現在岩切さんは、国富町内で約200羽の鶏を放し飼いにされており、冬でも日が昇る前から世話に出られているそうです。『自然農園こころ』の鶏の生活は、人間の生活と同じように考え「私の朝食前に鶏さんの朝食、私の昼食前に鶏さんの昼食」が日々の基本だそうです。
いわゆる「家畜の餌」を食べてみたくなったのは初めてでした。とてもおいしそうな香りがするのです。麹菌などで発酵させた米、大豆、麦で出来た「味噌風のえさ」、米ぬかにいりこ、昆布を漬けた「ぬか漬け風のえさ」、それらにくん炭を加え自家配合したものが餌になります。原料は人間でも食べられるものばかり。他にも野草や野菜なども与えています。鶏の体調が悪そうな時は、抗生物質を一切使用せずにウコンや唐辛子、桑の葉など民間療法の知恵を利用したスペシャルドリンクを飲ませて免疫を高めているそうです。

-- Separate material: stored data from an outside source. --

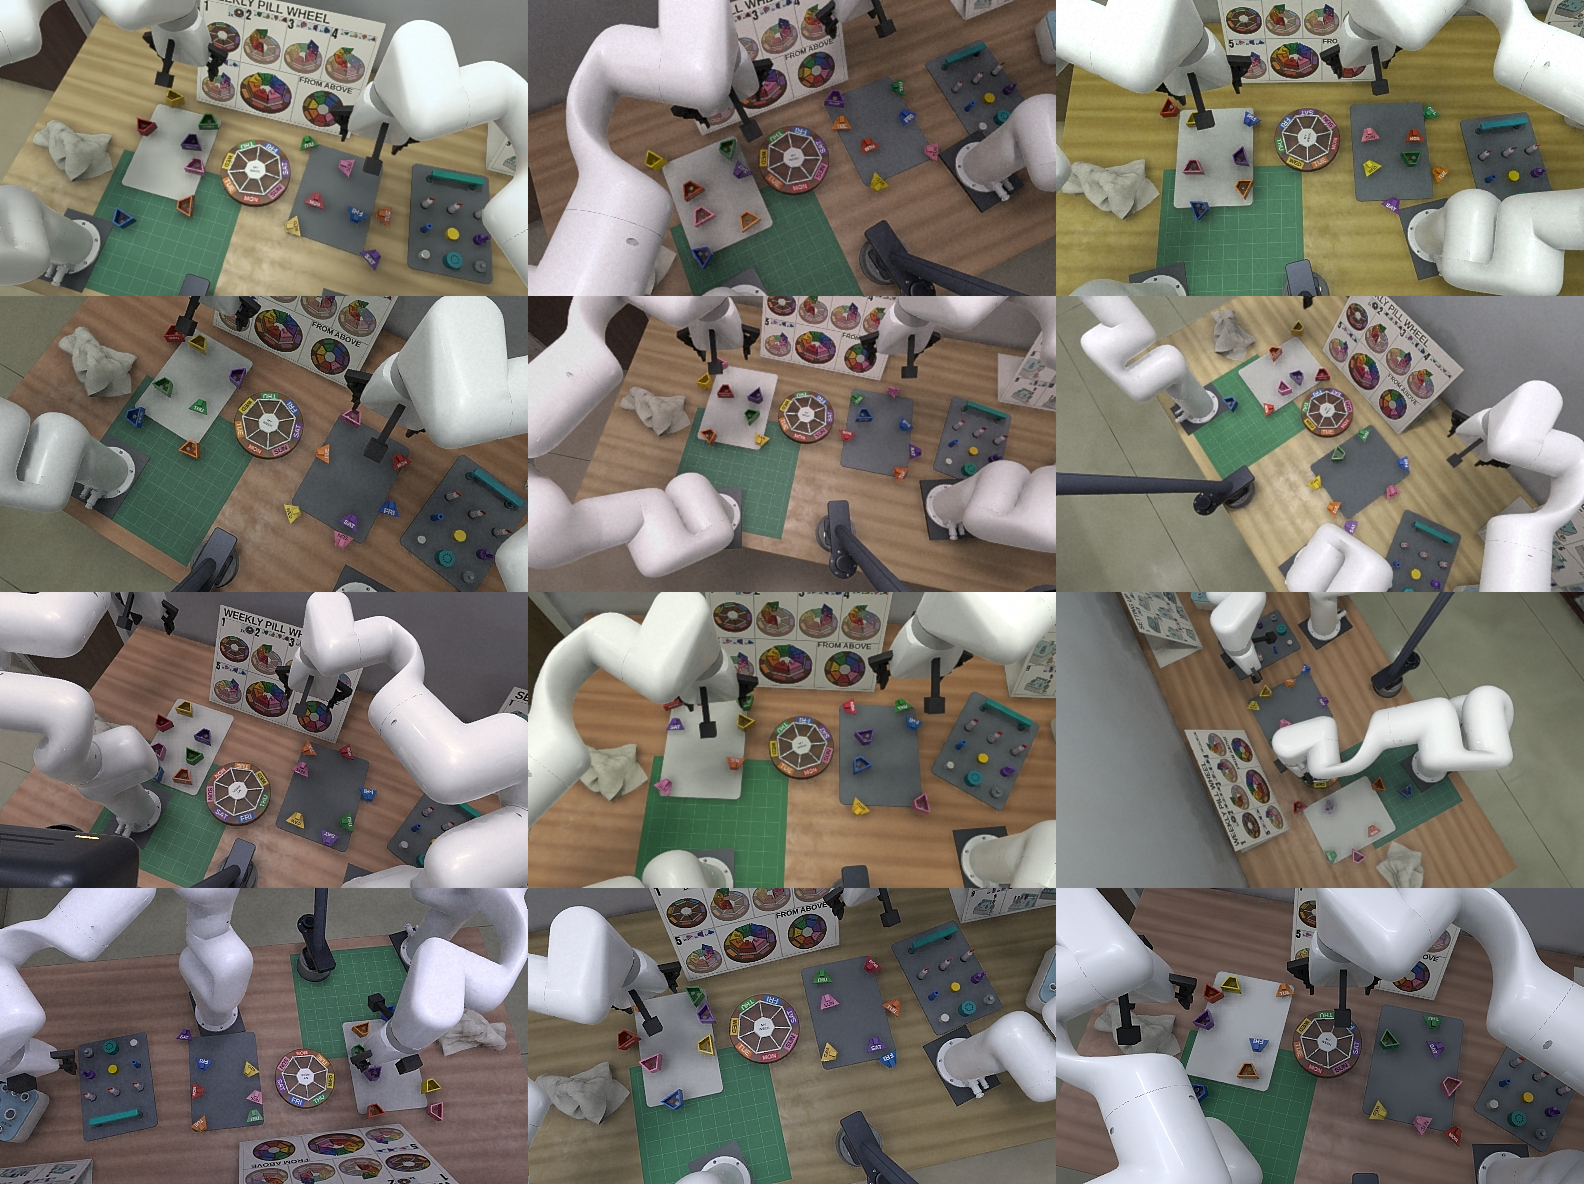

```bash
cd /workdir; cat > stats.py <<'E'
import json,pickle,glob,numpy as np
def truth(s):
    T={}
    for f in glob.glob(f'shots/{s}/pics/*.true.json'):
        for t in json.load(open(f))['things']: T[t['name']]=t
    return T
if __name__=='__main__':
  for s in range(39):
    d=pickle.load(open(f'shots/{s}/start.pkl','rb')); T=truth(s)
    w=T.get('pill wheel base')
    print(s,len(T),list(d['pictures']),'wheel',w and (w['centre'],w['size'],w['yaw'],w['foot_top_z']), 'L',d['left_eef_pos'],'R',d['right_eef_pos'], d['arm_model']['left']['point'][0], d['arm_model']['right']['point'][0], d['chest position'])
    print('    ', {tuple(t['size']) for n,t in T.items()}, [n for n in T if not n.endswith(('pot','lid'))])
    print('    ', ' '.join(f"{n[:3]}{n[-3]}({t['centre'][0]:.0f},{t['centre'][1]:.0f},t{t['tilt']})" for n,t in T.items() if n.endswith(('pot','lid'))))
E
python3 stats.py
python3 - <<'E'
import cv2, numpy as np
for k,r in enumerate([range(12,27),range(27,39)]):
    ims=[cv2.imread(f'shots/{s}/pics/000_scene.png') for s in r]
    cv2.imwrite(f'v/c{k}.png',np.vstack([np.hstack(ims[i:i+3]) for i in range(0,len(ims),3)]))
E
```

一般の養鶏場では、えさを長期に保管するために防腐剤が使用されています。この防腐剤が卵アレルギーの一因とも言われているため、こちらでは使用せずにえさを発酵させることで保存性を高めています。鶏が食べたものは食物連鎖を通して卵となり、人間の口に入るものだから安全性には気を遣われているのです。
岩切さんは、卵のお客さん達と月に1回、自分でお米を育てる<田んぼの会>という学びの場を開いています。
田んぼの会では自然農でお米を育てています。自然農とは耕さないのが特徴的な農法で、生命の積み重ねを大事にします。前年の稲株もそのままにしておき、稲わらも田んぼに戻します。草の根や小動物が土を耕し、微生物が枯れ草や稲わらなどを分解します。そうすることで翌年の稲が育つ環境が整います。十分な実りを頂くコツは、「適期に適格な作業で応じる」、「自然に沿う・作物に沿うこと」と岩切さんはアドバイスしてくれました。
私も、2月9日に行われた会に参加させてもらいました。晴天で、2月とは思えないぽかぽか陽気でした。クワを手に、田んぼの中にある溝さらいとあぜの修理・補修の作業。大人も子どもも「かわいいピンクの花が咲いてる」「もぐらの穴があった」「てんとう虫がいるよ」と田んぼでの発見を楽しんでいました。クワを持てない小さな子どもたちもそれぞれ自由に過ごし、大人の手伝いをする子どももいれば、座って土で遊び出す子どももいました。
月に一度、必要な時期に必要な作業をすることでもたらされるお米。このやり方なら未経験の私でも出来そうです。参加されている皆さんもとても楽しそうでした。そうやって、命を育むことに幸せを感じるのは、家族でも農業でも一緒なんだなぁと、温かく幸せな気持ちになりました。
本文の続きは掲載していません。